In the short-term, it must cope with a blockade imposed by Serbia, over which much of Kosovo’s food and electricity is supplied.

An interruption of those supplies, along with a blockade of the key transport routes, could cause hardship to the impoverished population.

After that, in the medium-term, foreign investors need to be persuaded to deploy their capital in a territory where ethnic volatility triggered bloody violence in the not-too-distant past.

Only billions of dollars of investments in infrastructure, construction, energy and farming will create the jobs desperately to counter high unemployment running at 80 percent in some areas.

The toughest task is in the long term – to convert Kosovo into a truly democratic place with the help of European policemen, judges, customs and administration officials.

Despite an almost a decade of development under international guidance and billions of dollars in aid, Kosovo remains a hub of crime in Europe.

Trafficking in humans, weapons and drugs, prostitution and racketeering, it is all a way of life, just as it is an open secret that many top politicians have links to criminals.
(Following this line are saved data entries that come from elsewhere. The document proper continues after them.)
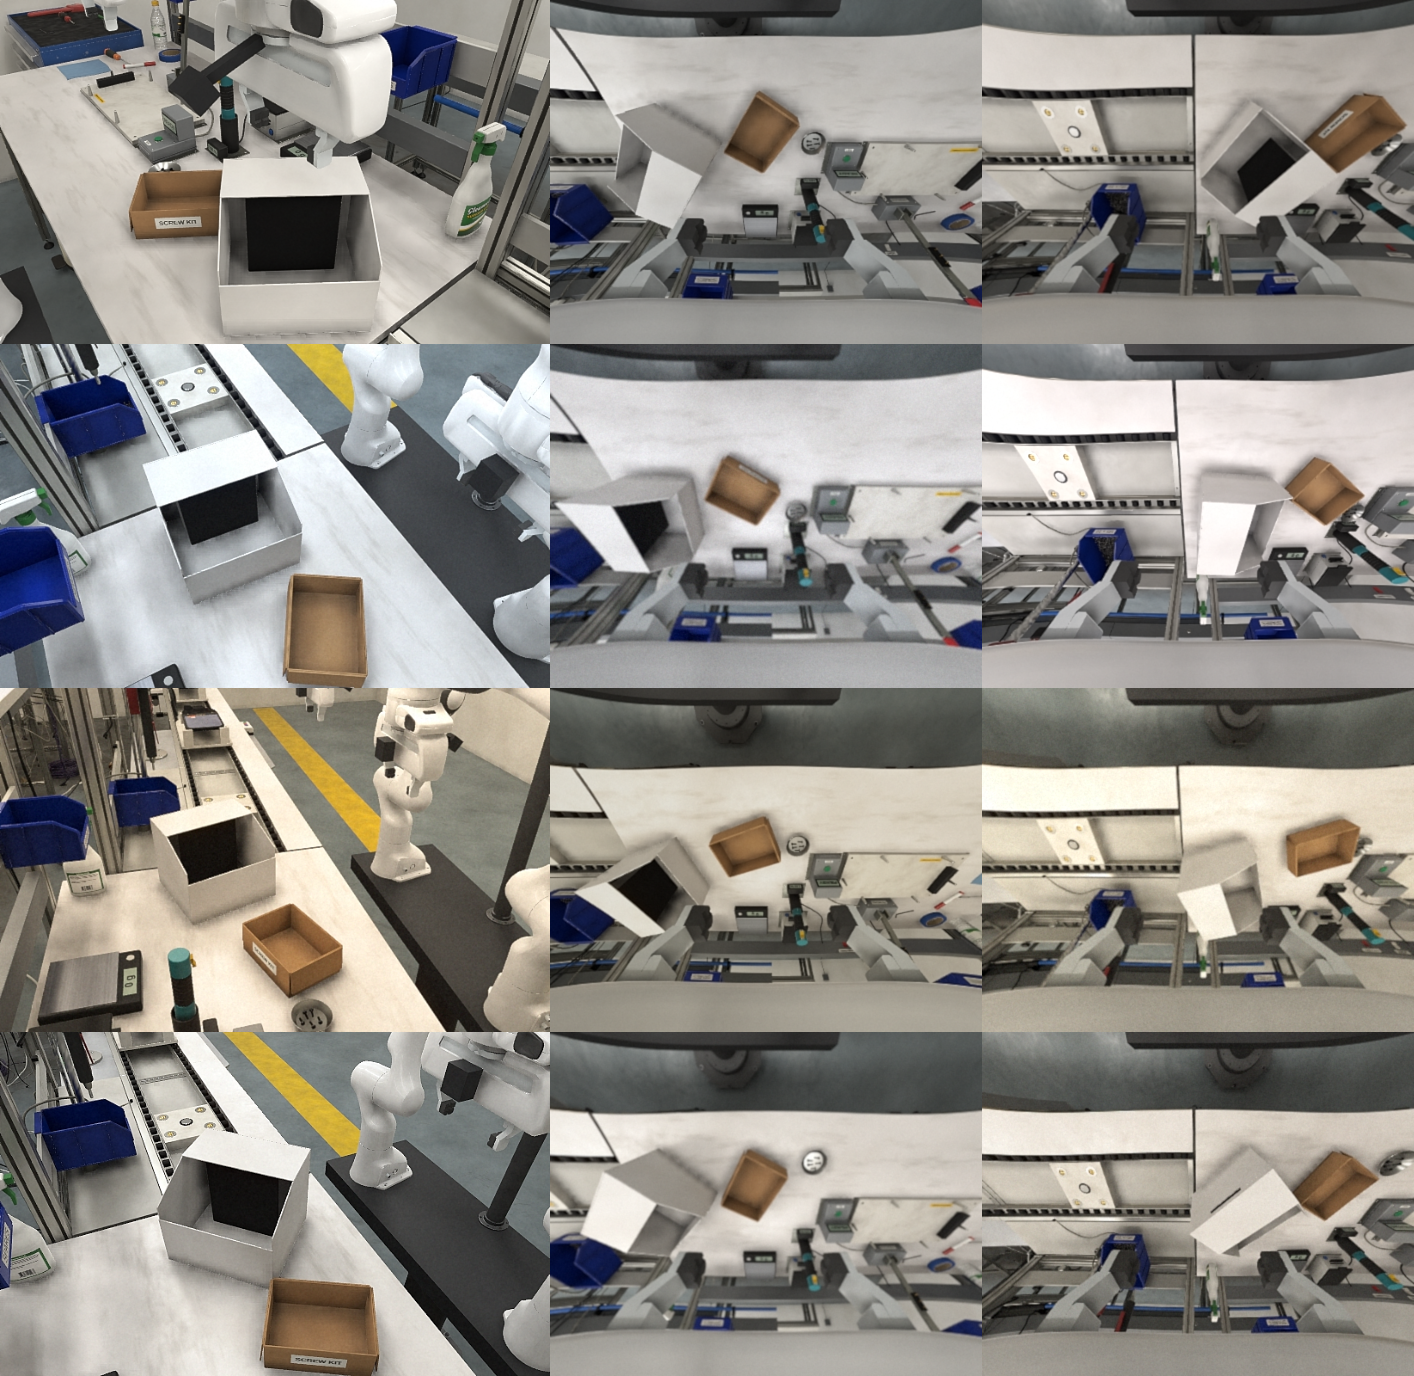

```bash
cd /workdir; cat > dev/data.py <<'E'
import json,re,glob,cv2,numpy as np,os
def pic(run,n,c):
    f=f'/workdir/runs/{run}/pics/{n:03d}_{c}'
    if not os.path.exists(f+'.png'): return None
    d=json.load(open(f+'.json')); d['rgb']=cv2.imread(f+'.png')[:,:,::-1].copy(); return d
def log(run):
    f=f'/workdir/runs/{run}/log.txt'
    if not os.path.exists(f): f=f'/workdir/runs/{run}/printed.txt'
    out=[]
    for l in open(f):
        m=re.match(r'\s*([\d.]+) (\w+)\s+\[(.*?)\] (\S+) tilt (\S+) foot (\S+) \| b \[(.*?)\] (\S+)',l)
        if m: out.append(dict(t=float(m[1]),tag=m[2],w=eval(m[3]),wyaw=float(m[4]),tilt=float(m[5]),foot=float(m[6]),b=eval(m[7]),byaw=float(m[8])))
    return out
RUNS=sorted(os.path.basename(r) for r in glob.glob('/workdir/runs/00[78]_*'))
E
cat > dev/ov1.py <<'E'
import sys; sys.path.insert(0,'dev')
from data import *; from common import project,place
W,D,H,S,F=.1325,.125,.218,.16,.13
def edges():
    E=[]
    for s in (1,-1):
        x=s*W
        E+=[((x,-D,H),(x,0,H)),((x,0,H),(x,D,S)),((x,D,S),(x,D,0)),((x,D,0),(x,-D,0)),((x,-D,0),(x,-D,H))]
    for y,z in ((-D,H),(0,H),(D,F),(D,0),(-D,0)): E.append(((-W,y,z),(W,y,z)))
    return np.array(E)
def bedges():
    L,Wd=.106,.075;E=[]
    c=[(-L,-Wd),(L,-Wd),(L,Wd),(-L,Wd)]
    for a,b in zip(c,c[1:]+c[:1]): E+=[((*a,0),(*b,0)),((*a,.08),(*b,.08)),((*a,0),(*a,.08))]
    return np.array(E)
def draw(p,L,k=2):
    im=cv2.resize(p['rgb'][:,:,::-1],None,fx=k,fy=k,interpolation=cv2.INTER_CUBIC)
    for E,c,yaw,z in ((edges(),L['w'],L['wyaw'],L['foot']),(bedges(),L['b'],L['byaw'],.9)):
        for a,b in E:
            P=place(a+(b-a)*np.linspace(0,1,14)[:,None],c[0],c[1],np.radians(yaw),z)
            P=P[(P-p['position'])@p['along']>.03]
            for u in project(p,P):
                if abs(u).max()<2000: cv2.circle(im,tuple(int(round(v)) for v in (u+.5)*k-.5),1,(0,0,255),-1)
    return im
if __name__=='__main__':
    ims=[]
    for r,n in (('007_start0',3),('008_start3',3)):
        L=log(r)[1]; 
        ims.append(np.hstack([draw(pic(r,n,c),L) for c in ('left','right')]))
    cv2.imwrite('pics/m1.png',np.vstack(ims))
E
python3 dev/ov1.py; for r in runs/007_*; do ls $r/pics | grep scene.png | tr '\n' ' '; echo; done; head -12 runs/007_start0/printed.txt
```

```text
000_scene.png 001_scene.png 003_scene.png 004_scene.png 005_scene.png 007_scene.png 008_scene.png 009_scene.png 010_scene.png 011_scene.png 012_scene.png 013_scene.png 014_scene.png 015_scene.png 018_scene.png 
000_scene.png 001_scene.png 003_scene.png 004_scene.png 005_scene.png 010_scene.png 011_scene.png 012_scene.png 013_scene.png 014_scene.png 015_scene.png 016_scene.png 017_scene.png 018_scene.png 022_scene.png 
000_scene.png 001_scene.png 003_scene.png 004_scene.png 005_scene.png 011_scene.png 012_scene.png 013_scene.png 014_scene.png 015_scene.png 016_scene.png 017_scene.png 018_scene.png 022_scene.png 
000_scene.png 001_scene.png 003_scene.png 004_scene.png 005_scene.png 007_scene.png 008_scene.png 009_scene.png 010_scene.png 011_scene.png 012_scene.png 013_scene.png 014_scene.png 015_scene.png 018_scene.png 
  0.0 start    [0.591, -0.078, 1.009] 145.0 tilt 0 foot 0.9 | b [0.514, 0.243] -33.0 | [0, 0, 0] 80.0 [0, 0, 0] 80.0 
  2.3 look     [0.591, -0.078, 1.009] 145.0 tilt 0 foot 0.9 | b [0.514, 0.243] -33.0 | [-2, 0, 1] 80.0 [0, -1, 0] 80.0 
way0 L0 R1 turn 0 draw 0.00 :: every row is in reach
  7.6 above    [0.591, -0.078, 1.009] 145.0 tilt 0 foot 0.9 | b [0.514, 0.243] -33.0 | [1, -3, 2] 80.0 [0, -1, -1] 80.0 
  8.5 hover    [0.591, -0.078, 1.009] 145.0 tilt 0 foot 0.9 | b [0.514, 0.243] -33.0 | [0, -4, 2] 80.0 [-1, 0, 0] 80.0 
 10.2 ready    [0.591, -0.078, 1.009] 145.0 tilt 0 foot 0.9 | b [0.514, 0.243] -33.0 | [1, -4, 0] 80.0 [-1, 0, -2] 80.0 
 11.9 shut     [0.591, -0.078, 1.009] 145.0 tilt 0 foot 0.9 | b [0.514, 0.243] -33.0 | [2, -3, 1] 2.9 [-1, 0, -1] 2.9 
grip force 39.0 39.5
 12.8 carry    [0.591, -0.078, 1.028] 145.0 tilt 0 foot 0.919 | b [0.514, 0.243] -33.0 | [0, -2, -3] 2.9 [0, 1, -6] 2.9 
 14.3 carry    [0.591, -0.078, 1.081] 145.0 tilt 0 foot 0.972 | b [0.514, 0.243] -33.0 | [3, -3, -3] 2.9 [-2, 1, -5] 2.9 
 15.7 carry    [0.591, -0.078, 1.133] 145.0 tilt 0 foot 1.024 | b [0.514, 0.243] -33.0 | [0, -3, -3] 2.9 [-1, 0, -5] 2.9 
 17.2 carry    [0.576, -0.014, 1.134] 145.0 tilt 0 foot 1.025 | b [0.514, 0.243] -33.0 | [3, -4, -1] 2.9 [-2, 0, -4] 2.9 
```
Western politicians and diplomats publicly repeat the mantra that Kosovo should not merge with any of its neighbours. Privately, however, they see it only as a matter of time before Albanians in Kosovo, as well as those in Macedonia, Montenegro and southern Serbia, start pressing for unification with Albania proper.

Now spread across five countries, the six-million-strong Albanian nation is among the larger groups in the fragmented Balkans.

The European Union, of which the majority of member-states intend to recognize Kosovo, is nevertheless in a quandary. At the moment, wary of stumbling on the final few metres of their journey, the Albanians nod to everything Brussels says.

However, the question is what will happen once they become fed up with the nagging over failure to meet criteria set by their EU backers.

Many see the answer in Kosovo’s quick induction into the European Union, but for others that would be a step toward the Balkanisation of Europe.